On voit que la naissance de l’école républicaine et laïque ne fait nullement la part belle – tant s’en faut – aux ‘’fondamentaux’’ et notamment à la trilogie récurrente du « lire, écrire, compter », et se trouve être bien plus complexe que cela (malgré ses limites historiques évidentes).

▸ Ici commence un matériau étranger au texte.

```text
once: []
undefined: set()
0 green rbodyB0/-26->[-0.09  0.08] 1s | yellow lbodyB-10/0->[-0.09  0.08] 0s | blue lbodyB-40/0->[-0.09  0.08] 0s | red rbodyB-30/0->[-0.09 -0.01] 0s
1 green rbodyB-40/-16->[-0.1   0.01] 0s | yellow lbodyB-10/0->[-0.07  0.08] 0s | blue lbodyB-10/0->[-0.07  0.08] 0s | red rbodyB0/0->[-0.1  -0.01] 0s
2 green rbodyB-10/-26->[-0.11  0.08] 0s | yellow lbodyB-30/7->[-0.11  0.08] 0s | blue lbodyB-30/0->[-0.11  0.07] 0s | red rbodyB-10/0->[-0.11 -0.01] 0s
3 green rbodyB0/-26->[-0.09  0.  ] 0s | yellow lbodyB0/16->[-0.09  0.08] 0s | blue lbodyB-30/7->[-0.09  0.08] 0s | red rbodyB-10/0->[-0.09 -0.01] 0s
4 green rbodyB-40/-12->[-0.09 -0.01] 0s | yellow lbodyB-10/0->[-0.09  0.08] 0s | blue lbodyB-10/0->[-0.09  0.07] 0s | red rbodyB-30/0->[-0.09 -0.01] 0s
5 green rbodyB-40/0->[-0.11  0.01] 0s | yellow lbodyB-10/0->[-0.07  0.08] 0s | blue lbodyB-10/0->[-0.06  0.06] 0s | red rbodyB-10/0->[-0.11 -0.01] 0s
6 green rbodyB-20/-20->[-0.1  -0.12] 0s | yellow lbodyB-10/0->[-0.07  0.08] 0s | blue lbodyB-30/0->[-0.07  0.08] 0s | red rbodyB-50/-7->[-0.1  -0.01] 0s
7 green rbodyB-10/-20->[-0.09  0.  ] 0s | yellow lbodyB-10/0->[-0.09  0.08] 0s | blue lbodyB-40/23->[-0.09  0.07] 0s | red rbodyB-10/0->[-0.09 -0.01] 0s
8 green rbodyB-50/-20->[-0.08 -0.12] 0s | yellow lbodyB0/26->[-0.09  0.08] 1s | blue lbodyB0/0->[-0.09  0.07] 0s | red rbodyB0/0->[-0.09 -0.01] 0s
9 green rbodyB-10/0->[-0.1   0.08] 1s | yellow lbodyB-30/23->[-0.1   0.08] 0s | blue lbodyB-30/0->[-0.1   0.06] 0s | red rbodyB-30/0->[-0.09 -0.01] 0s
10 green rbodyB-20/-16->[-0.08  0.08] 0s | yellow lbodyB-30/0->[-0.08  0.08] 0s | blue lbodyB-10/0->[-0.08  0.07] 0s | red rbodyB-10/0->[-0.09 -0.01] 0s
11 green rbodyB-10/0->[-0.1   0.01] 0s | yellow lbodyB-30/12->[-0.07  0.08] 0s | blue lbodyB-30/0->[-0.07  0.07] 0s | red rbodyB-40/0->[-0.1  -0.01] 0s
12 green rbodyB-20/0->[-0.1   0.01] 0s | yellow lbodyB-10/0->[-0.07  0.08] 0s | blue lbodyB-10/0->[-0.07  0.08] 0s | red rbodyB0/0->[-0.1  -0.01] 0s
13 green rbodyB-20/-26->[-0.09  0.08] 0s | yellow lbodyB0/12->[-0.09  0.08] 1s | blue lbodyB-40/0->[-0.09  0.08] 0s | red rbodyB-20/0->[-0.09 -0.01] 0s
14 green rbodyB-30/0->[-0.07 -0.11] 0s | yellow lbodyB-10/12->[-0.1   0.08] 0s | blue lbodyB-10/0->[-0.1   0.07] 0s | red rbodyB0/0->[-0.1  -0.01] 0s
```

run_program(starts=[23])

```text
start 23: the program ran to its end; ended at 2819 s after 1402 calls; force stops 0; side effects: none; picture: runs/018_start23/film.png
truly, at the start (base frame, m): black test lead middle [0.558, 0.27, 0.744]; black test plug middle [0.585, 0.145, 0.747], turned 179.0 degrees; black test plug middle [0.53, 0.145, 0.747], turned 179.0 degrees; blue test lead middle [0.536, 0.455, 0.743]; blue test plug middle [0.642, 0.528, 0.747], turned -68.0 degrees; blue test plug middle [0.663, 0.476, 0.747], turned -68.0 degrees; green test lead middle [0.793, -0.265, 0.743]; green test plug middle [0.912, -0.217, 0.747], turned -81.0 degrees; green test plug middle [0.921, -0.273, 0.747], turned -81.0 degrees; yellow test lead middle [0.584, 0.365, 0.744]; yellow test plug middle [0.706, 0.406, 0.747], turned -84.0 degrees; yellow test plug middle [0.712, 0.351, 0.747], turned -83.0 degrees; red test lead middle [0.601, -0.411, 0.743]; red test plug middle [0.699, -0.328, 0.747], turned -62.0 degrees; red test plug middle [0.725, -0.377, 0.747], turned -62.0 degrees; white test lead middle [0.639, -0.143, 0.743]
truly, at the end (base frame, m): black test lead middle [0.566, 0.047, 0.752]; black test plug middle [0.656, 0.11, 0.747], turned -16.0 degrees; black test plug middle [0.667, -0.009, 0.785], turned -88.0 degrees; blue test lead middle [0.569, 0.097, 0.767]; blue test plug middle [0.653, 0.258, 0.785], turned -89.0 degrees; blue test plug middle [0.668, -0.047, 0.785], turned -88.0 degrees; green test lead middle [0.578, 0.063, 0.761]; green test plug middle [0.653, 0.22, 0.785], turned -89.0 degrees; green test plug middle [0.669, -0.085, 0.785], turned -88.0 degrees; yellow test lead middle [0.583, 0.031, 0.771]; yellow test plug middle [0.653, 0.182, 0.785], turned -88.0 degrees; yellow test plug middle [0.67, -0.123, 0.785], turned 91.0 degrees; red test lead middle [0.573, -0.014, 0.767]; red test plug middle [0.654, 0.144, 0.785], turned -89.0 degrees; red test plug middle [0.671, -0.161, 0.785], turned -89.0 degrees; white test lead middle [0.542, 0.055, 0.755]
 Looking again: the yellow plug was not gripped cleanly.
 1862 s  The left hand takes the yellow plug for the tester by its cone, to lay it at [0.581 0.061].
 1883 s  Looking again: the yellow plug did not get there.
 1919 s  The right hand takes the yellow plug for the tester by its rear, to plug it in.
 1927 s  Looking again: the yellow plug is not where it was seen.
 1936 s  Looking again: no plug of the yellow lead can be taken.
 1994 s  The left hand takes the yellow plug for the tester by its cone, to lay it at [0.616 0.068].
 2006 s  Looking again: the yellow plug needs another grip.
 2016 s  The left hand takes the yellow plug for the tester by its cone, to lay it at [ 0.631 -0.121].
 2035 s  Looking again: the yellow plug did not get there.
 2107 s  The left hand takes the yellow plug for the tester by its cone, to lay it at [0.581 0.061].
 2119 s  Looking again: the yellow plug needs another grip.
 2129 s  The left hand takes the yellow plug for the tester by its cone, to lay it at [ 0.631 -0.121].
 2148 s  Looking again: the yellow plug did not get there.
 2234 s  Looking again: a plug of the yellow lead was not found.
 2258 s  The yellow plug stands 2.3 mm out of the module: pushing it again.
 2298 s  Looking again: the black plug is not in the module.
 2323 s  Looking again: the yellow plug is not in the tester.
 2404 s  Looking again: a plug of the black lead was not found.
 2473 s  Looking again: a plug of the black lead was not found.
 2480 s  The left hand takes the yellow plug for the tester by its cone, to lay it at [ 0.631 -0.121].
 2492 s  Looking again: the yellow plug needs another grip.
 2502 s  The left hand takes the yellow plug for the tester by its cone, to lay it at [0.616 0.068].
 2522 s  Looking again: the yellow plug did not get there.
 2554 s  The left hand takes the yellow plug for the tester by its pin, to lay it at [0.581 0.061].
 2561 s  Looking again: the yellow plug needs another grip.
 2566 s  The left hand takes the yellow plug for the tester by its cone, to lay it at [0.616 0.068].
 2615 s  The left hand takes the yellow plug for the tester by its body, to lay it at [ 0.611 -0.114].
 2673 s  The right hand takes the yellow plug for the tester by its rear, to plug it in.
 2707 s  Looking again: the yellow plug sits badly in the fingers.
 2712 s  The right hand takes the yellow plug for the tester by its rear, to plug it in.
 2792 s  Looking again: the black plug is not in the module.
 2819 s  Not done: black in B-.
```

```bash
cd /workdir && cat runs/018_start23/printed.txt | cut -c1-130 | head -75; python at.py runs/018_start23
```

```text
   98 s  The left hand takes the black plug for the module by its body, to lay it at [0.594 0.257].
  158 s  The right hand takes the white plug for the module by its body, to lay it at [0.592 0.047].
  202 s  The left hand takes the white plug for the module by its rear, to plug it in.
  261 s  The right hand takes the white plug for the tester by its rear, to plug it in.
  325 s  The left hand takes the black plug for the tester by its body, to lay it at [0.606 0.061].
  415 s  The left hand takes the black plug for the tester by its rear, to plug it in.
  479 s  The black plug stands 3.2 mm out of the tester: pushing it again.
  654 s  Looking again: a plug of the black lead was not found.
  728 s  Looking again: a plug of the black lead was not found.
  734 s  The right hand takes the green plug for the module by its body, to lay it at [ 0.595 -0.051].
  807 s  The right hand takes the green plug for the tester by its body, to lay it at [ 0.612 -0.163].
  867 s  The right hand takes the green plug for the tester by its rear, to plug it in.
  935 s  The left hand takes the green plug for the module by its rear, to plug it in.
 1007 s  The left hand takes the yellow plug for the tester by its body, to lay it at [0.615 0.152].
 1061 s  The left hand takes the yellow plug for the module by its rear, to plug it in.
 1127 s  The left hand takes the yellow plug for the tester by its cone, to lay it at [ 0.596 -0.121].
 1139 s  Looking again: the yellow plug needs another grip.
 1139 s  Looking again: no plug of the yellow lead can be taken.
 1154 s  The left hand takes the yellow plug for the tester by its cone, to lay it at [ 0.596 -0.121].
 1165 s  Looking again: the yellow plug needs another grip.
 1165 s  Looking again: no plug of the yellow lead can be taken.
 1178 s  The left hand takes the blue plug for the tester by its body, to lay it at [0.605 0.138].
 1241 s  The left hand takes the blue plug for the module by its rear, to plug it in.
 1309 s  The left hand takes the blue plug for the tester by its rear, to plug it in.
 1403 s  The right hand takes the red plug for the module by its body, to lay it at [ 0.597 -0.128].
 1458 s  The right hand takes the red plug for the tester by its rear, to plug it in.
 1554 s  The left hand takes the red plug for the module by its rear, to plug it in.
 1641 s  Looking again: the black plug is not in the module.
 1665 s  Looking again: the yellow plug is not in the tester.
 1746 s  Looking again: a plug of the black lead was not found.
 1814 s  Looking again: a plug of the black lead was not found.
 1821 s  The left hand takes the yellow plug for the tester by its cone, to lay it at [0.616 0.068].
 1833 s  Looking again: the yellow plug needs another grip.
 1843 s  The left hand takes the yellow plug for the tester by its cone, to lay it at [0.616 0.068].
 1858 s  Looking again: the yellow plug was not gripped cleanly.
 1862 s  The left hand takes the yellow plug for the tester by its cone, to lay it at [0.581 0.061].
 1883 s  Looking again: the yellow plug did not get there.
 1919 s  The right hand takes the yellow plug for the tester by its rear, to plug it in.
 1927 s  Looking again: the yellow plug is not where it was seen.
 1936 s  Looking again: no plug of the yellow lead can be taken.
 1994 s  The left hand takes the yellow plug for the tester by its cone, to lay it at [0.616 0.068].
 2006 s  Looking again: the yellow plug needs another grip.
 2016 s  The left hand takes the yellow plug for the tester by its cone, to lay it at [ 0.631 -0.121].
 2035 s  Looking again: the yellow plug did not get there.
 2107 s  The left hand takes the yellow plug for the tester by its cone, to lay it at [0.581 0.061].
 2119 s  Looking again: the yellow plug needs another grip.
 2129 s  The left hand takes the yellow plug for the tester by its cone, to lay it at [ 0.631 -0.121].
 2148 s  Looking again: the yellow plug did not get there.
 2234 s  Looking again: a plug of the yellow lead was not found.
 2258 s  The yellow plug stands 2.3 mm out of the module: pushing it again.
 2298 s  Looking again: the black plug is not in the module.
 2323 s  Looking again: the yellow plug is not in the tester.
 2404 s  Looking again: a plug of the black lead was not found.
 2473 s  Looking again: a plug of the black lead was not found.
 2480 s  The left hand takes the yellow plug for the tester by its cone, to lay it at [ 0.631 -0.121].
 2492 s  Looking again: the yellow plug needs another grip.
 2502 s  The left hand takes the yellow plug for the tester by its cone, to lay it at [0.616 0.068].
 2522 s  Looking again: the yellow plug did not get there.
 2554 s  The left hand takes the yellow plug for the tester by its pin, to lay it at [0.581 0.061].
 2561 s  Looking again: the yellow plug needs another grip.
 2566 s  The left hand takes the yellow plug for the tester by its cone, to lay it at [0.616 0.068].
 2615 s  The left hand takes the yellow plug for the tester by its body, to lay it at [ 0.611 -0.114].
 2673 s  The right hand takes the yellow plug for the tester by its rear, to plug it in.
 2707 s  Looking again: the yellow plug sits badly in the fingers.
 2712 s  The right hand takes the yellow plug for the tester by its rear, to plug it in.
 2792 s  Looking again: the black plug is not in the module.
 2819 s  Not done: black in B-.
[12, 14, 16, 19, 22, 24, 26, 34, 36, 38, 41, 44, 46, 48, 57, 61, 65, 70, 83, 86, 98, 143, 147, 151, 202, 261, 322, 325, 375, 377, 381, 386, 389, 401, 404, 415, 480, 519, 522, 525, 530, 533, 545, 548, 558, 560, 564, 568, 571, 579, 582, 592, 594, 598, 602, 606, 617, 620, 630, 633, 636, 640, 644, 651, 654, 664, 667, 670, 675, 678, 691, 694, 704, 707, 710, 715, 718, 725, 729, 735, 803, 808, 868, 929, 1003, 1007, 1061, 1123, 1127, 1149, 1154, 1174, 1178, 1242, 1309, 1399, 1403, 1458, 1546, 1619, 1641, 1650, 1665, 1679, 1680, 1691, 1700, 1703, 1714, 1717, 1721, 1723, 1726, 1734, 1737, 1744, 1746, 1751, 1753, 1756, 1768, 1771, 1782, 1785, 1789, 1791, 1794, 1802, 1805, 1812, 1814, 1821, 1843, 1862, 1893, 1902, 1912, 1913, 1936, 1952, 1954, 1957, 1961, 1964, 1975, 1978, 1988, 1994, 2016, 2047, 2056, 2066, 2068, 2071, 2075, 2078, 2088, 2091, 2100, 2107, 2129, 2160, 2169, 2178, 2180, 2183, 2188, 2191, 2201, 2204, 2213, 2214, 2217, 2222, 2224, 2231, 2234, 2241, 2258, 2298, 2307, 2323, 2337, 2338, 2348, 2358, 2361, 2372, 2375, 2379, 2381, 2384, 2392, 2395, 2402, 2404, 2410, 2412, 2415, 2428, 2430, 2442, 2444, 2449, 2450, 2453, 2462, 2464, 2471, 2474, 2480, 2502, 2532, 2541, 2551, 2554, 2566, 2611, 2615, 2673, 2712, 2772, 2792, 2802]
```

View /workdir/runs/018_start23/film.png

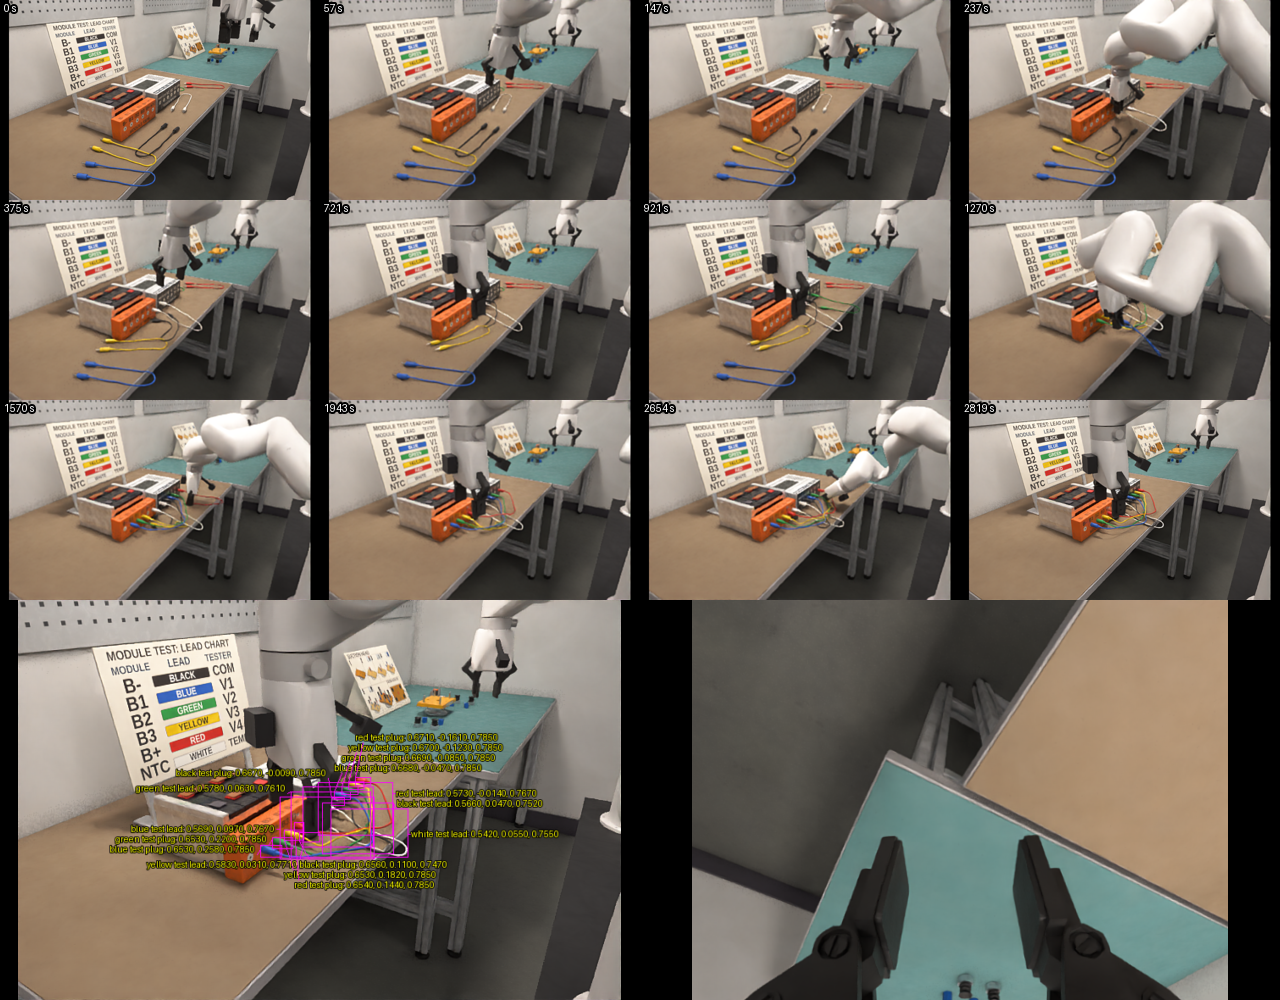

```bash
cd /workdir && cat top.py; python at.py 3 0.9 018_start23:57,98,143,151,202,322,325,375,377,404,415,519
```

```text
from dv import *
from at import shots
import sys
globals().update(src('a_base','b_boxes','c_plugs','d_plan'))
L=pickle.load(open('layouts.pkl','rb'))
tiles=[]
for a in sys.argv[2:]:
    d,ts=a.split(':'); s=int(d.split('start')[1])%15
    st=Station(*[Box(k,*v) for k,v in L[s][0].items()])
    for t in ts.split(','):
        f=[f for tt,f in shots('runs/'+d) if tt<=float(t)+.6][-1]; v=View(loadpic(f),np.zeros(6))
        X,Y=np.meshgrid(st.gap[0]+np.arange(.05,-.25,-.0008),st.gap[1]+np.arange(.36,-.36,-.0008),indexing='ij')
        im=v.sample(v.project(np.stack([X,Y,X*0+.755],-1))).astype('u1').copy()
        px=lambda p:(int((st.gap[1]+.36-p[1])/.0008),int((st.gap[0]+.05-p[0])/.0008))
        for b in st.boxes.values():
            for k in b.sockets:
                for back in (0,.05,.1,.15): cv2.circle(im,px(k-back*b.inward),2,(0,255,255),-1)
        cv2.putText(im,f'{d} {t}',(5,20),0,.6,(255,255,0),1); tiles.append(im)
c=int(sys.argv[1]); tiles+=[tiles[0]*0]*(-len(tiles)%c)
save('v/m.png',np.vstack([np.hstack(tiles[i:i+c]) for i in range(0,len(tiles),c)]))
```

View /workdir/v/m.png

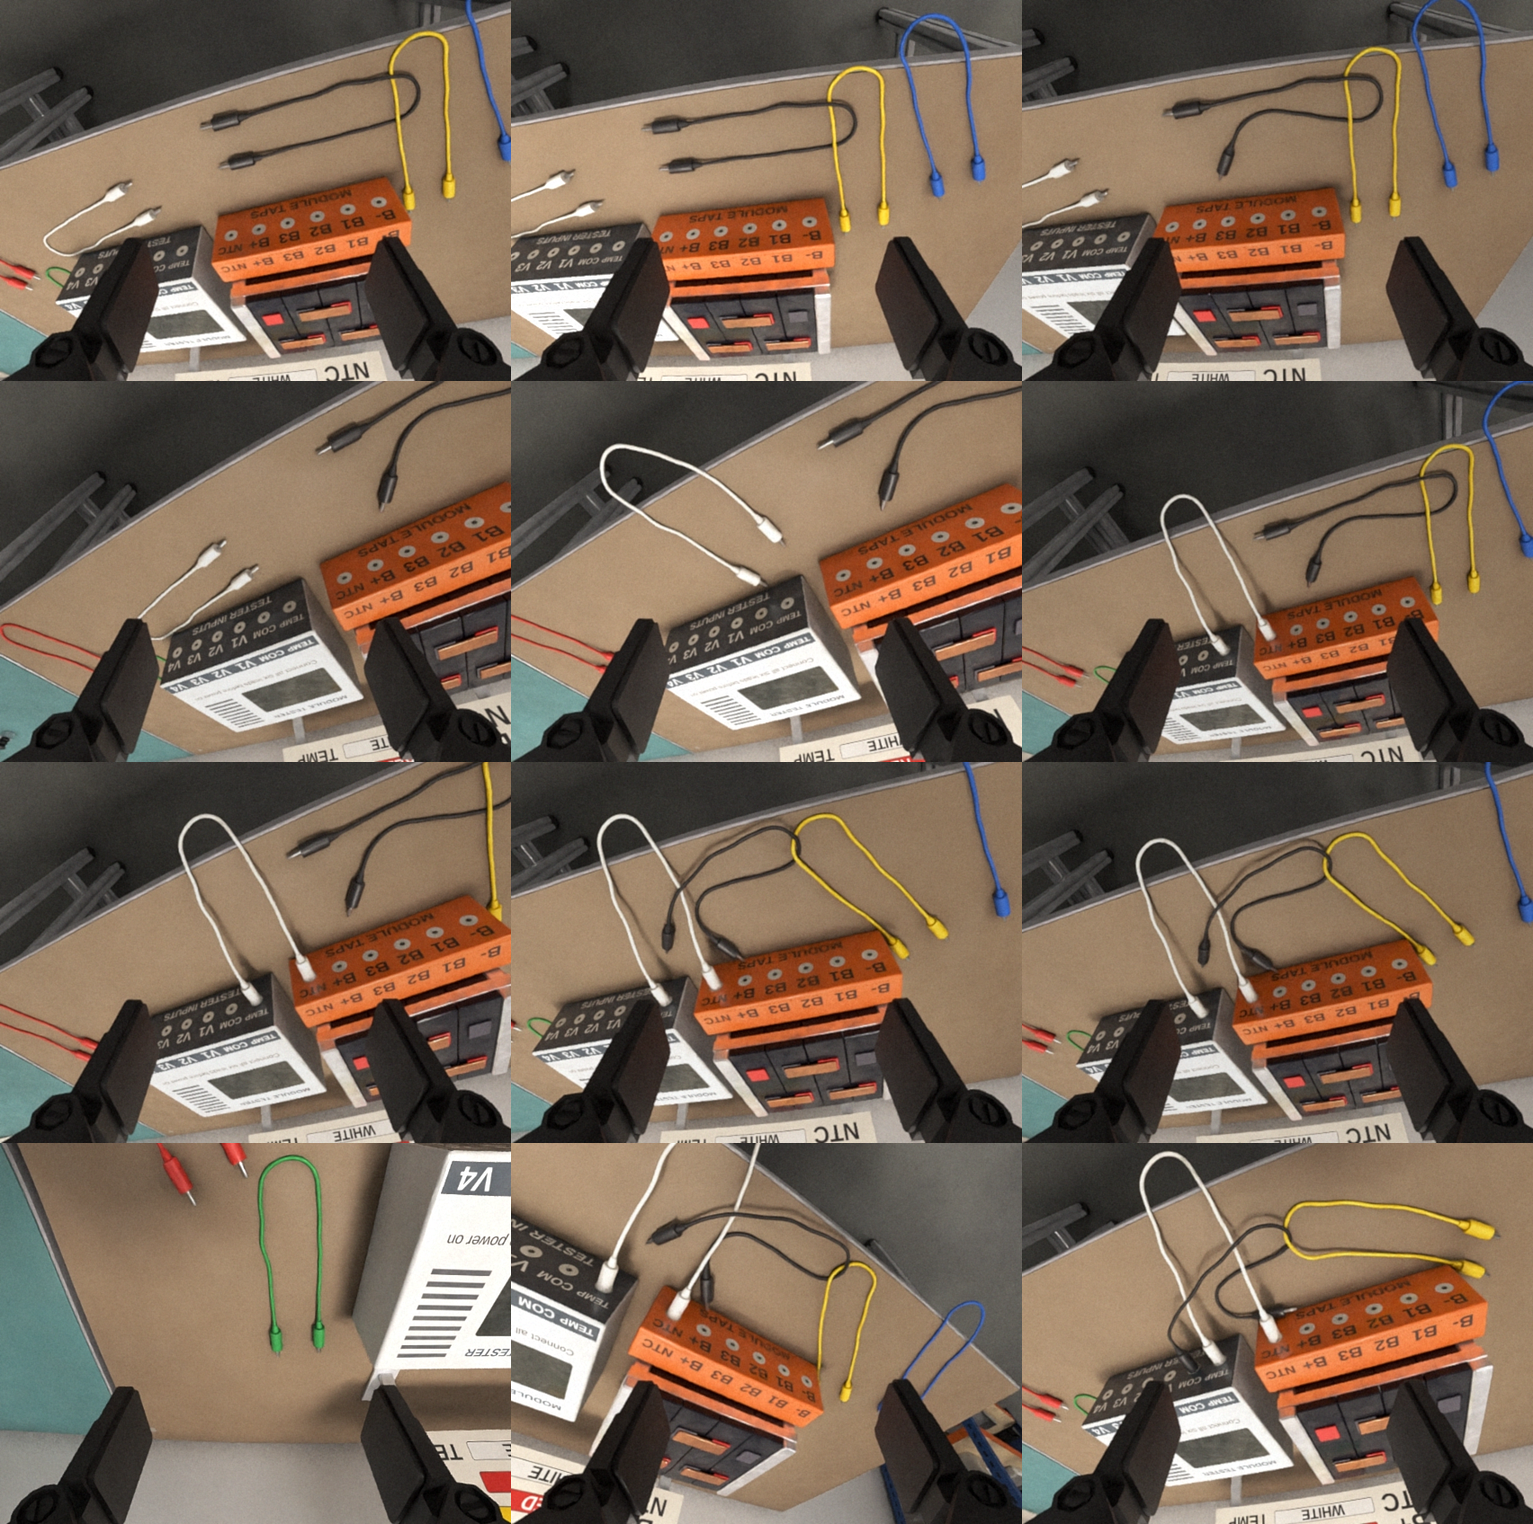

Jules Ferry lui-même est intervenu très explicitement là-dessus en indiquant quel était l’objectif : passer d’une école d’« Ancien régime » au régime nouveau, républicain. « C’est cette préoccupation dominante qui explique […] tous ces accessoires auxquels nous attachons tant de prix, que nous groupons autour de l’enseignement fondamental et traditionnel du « lire, écrire, compter » : les leçons de choses, l’enseignement du dessin, les notions d’histoire naturelle, les musées scolaires, la gymnastique, les promenades scolaires, le travail manuel, le chant, la musique chorale. Pourquoi tous ces accessoires ? Parce qu’ils sont à nos yeux la chose principale […] Telle est la grande distinction, la grande ligne de séparation entre l’ancien régime, le régime traditionnel, et le nouveau » (Discours de Jules Ferry au congrès pédagogique des instituteurs de France du 19 avril 1881).
« Fondamentaux » et mantras de Blanquer ou Macron
In fine, on est confondu par les confusions persistantes (délibérées ou non) dans le débat public, en premier lieu au ‘’plus haut niveau’’. On a en tête le mantra de l’ex-ministre de l’Éducation nationale Jean-Michel Blanquer constamment répété tout au long du premier quinquennat d’Emmanuel Macron : « lire, écrire, compter et le respect d’autrui ». Sans compter celui porté par le président de la République lui-même depuis son élection en 2017 : « lire, écrire, compter, et bien se comporter » (la variante finale de la formulation d’Emmanuel Macron n’étant pas, par ailleurs, un ‘’détail’’…).
Dans le cadre de la prolongation de la période d’instruction obligatoire de 14 ans à 16 ans révolus, Valéry Giscard d’Estaing (le principal initiateur de ce qui a été appelé le « collège unique ») a – lui – logiquement indiqué qu’il était nécessaire qu’il y ait une nouvelle définition de cette instruction obligatoire désormais prolongée durant la période de scolarisation en collège (pour tous). Et il n’a nullement brandi la trilogie récurrente du « lire, écrire, compter ». Il est vrai qu’il se réclamait du « libéralisme avancé » et non pas du « libéralisme » (tout court).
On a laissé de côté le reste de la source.